Although it isn’t rare that a business faces uncertain times, the current situation with COVID-19 is unprecedented. With the UK on a near complete lockdown, only business deemed essential such as supermarkets, waste disposal and of course, health services remain open. All other, non-essential business, have been placed into lockdown with the rest of the country with no clear sign of when the lockdown will lift.
The quarantine isn’t just affecting small business that have recently started up either. Large corporations are feeling the sting of the lack of income and many are struggling to pay staff, meaning the Government has had to step in to offer an 80% wage payment furlough scheme.

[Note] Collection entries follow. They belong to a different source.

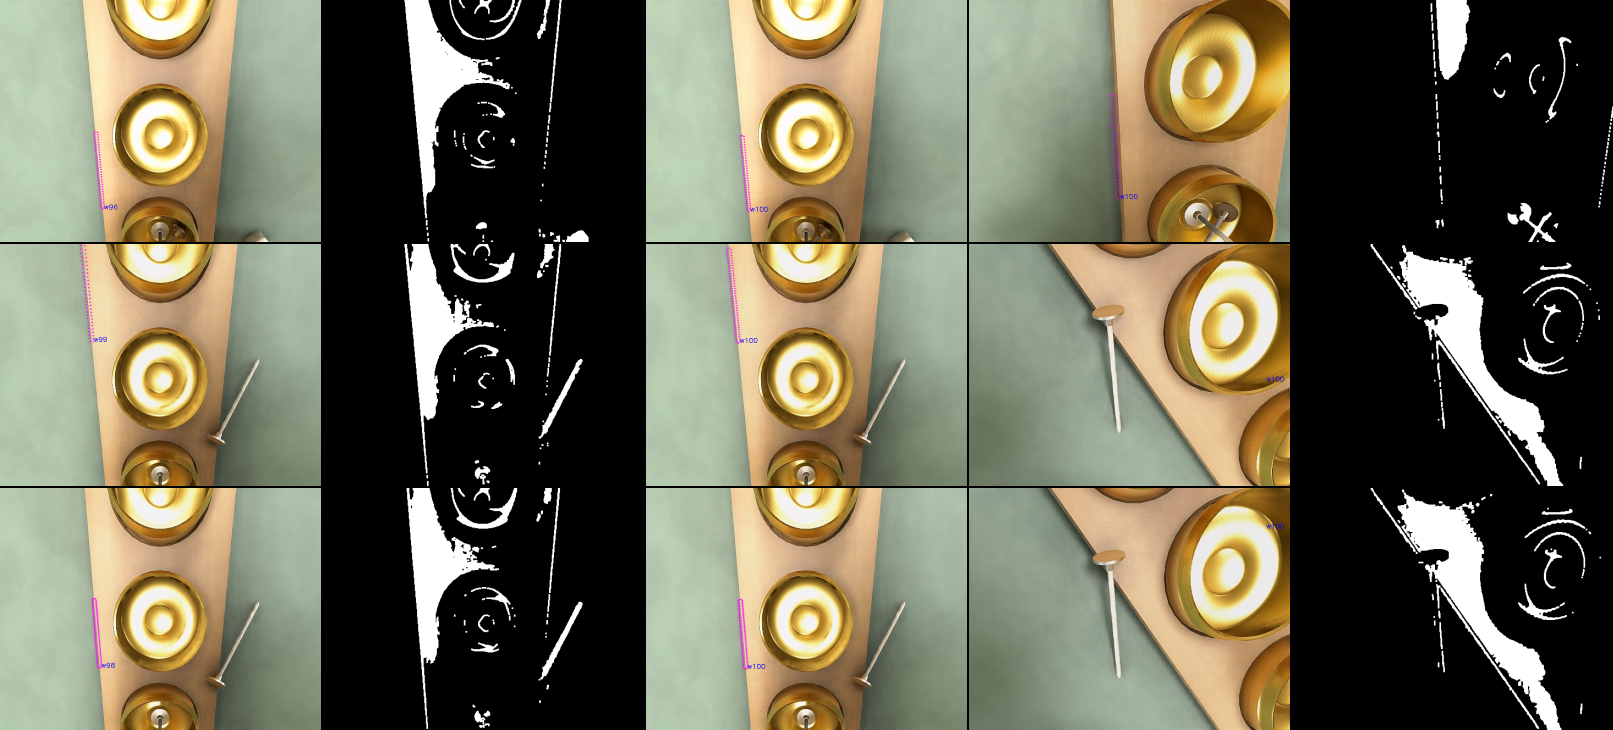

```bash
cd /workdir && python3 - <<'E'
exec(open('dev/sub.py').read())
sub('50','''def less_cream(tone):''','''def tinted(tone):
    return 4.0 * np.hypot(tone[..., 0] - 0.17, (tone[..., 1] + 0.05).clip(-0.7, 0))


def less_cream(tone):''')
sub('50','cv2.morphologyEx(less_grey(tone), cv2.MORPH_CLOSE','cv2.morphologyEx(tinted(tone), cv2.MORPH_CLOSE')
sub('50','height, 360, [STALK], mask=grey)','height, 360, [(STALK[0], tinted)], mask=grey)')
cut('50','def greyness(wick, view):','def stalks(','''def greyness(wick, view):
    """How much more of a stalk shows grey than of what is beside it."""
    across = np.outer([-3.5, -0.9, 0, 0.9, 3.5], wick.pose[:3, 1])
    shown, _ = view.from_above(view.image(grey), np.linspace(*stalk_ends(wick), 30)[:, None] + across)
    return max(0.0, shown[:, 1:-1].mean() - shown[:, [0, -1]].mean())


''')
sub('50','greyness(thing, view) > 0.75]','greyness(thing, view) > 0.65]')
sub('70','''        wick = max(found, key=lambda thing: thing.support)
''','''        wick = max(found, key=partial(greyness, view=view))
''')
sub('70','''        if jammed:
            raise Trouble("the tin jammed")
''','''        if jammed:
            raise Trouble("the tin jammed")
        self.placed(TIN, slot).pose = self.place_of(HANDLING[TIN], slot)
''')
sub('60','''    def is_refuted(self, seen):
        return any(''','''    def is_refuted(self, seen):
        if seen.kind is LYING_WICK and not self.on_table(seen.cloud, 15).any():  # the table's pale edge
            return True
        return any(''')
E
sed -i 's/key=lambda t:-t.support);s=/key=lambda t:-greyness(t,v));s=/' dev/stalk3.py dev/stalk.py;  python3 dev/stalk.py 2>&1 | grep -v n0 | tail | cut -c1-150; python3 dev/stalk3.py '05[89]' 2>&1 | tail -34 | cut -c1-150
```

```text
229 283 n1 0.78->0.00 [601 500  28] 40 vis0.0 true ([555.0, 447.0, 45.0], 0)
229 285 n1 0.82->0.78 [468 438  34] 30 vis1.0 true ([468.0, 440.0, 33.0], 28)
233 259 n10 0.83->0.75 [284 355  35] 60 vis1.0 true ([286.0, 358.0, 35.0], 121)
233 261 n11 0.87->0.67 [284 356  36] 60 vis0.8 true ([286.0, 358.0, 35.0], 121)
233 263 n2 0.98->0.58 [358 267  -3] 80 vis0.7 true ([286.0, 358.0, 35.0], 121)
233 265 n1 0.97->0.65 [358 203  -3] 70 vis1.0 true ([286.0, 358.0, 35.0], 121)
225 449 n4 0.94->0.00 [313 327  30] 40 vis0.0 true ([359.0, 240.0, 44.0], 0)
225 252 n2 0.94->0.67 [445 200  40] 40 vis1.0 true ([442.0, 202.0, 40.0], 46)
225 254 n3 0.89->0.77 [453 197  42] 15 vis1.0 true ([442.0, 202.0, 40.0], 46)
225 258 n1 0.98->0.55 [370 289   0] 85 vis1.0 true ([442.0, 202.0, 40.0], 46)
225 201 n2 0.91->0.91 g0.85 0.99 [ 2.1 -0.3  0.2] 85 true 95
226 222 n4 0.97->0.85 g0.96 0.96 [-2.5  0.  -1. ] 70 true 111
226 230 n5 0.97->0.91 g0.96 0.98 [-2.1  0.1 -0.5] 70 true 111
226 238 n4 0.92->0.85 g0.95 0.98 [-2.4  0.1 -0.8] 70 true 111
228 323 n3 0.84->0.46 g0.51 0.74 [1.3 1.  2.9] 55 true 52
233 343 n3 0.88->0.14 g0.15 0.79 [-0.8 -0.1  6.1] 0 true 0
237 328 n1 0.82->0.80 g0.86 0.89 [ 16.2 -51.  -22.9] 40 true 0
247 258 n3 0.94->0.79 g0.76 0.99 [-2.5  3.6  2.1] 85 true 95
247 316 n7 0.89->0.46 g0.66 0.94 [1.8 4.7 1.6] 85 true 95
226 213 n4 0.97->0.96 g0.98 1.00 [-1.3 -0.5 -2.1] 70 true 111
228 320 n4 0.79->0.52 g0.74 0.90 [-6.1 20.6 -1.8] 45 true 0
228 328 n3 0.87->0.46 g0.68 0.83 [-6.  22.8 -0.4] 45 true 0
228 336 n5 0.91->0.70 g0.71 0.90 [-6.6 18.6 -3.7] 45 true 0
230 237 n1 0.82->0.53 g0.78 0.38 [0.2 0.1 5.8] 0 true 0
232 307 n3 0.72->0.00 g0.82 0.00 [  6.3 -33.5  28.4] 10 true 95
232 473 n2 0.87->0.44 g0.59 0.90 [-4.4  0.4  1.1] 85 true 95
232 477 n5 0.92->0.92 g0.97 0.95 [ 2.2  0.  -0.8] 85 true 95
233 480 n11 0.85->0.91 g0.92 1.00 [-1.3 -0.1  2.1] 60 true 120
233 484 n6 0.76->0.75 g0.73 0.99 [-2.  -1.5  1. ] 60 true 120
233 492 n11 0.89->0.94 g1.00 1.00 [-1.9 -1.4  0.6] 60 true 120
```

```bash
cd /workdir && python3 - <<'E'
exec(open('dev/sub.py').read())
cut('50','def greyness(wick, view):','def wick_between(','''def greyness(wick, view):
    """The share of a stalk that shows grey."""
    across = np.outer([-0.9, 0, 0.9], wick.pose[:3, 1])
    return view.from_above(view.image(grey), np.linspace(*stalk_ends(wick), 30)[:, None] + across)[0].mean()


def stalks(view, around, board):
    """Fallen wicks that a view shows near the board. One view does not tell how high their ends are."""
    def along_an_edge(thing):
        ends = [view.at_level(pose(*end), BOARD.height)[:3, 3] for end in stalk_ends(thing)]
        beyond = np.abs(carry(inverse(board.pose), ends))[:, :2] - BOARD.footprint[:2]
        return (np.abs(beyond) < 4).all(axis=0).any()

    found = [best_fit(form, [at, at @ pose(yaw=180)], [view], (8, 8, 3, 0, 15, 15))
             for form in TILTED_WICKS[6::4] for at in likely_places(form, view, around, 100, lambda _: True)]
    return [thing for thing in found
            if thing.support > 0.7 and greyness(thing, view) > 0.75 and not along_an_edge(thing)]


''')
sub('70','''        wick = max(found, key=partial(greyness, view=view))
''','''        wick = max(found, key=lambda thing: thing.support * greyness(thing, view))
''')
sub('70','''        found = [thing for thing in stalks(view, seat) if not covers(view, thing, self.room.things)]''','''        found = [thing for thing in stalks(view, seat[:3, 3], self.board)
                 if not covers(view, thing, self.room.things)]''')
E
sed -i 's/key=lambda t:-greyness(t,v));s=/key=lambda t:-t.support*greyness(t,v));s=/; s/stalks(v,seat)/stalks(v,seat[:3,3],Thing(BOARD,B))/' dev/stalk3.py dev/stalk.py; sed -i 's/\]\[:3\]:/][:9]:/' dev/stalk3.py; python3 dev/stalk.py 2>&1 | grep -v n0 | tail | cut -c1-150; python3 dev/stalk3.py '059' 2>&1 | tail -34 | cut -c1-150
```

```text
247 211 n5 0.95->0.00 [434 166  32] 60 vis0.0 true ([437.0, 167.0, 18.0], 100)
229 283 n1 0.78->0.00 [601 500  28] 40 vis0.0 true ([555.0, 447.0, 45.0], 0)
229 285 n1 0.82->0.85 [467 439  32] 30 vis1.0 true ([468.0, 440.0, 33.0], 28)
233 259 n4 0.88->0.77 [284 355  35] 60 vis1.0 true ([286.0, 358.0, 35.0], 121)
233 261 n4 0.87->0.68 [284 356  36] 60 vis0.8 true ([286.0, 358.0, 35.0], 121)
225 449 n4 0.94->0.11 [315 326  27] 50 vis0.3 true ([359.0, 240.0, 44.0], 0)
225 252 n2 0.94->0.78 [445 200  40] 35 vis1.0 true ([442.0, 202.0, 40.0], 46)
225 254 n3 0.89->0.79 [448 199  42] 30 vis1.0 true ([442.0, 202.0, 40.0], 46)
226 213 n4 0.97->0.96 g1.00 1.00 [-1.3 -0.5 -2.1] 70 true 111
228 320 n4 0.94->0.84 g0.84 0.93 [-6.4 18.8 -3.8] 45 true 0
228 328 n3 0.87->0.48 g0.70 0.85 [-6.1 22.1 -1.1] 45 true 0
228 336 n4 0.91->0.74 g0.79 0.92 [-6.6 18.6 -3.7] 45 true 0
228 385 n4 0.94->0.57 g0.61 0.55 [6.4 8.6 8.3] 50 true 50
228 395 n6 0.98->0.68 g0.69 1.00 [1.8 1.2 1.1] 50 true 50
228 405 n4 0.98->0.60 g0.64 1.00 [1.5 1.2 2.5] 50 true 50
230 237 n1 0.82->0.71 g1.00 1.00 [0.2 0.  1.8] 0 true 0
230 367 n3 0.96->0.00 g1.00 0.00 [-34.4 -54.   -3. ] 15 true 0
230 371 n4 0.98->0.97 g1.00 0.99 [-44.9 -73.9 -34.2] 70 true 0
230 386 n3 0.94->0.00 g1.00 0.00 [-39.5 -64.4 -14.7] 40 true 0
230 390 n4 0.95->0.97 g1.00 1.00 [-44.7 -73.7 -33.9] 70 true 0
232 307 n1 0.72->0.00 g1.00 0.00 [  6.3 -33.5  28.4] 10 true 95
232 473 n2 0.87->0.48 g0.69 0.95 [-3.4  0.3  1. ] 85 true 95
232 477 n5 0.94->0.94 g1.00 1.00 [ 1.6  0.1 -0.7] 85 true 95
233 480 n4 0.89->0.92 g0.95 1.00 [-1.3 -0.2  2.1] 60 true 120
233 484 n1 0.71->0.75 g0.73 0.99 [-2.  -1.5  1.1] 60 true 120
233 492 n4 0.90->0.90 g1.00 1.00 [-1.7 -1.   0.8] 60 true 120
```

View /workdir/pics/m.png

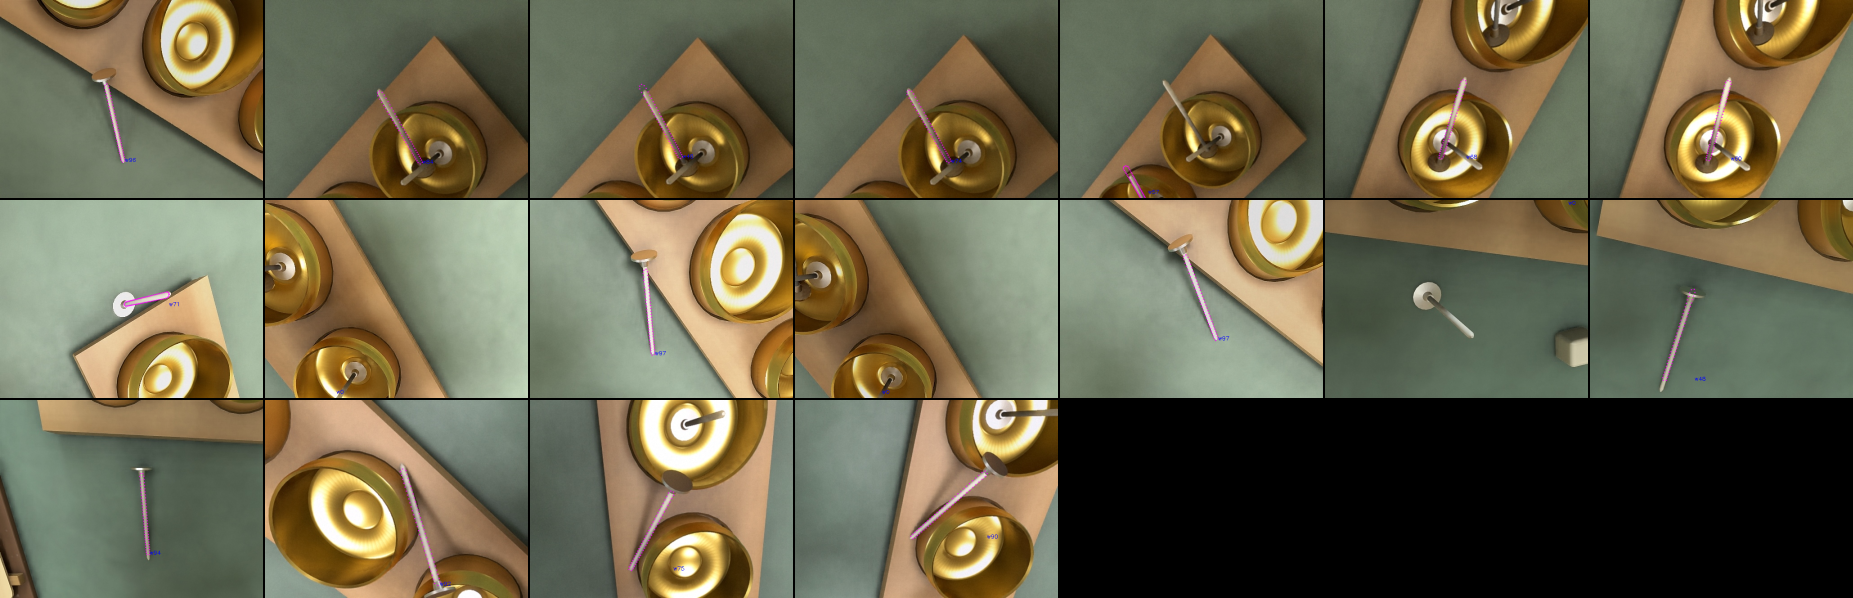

There are certain ways that business can borrow money, even in these uncertain times, that are trusted and can help them ensure staff are paid and a business has less to worry about. You can visit our business finance section to explore a range of options including merchant cash advances and asset finance. Another such option is invoice financing:
When a company lends money using invoice financing they are actually lending against money that is owed to them via other companies already. These amounts are calculated via unpaid invoices that are currently outstanding, which we know in modern business can equate to a lot.
Unpaid or late invoices are a problem every UK business faces and is unfortunately a common problem that can pose financial difficulties. Small businesses that are in their infancy require all available capital in order to expand, and failing to secure money owed to them via invoices can place a financial strain that can be difficult to recover from.
With the current situation, every company is feeling a financial strain but invoice financing provides that vital option of acquiring money owed in unpaid invoices immediately with just a small percentage taken by the lender as they recoup the costs directly from those whom the invoices were issued to.